Intel CPUs dating back a decade are vulnerable to latest cousin of Spectre

Intel on Tuesday plans to release a set of processor microcode fixes, in conjunction with operating system and hypervisor patches from vendors like Microsoft and those distributing Linux and BSD code, to address a novel set of side-channel attacks that allow microarchitecture data sampling (MDS).

These side-channel holes can be potentially exploited by malicious software or rogue users already on a vulnerable machine to extract information, such as passwords and other secrets, from memory it is not allowed to touch. Browser histories can be sniffed, virtual machines snooped on, disk encryption keys stolen, and so on.

MDS provides a way to expose sensitive data held in a processor's internal structures, such as its store buffers, fill buffers, and load buffers.
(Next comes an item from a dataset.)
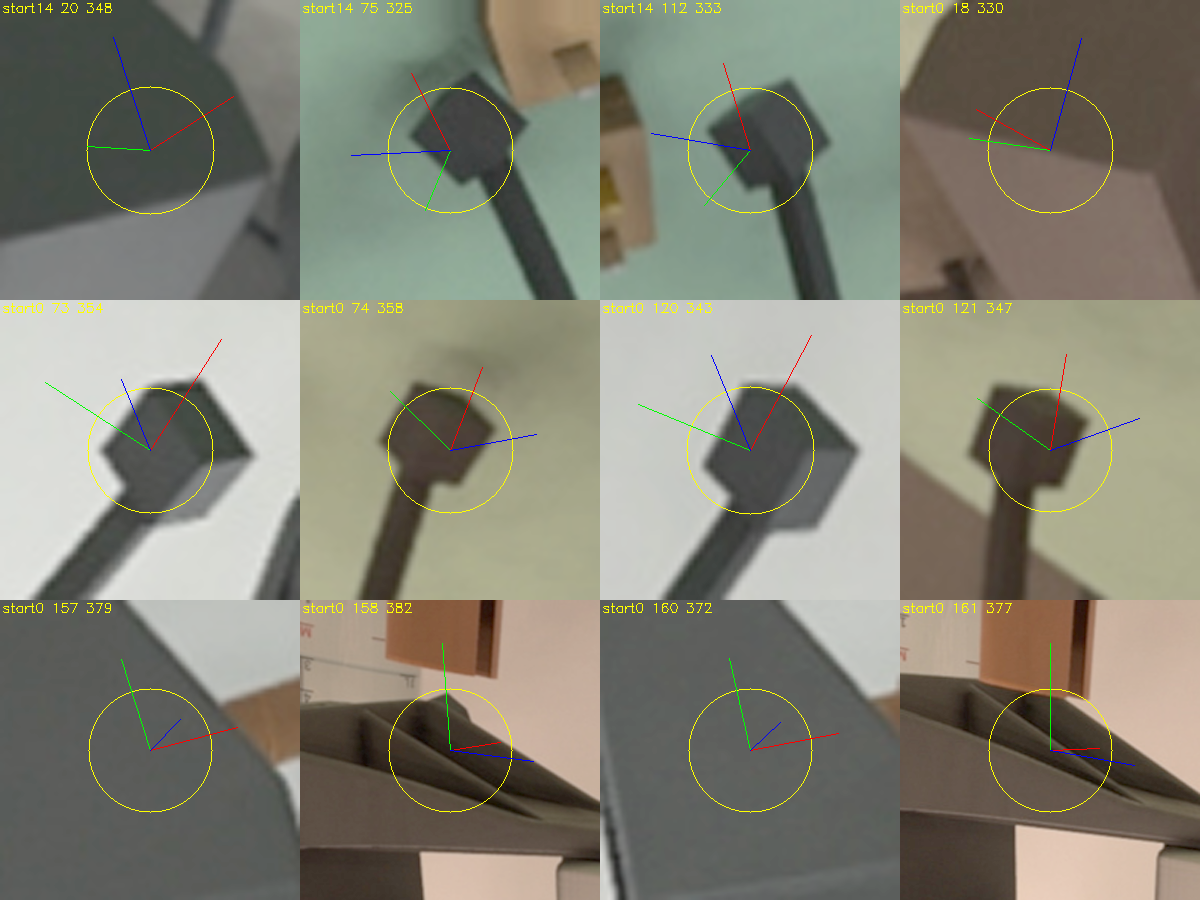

The various MDS techniques, developed by some of the same boffins who revealed the Spectre and Meltdown flaws last year, provide a link between memory side-channel attacks and the transient execution attacks exemplified by Meltdown.

Intel's patch dump coincides with the expected release of research papers by computer scientists – summarized at cpu.fail and zombieloadattack.com – detailing how the vulnerabilities arise from speculative execution – a shortcut taken by modern processors to execute software instructions before they're needed that has opened new avenues of attack. The vulnerabilities appear to be limited to Intel hardware; the researchers say they were unable to replicate any of their attack primitives on Arm or AMD-designed processors.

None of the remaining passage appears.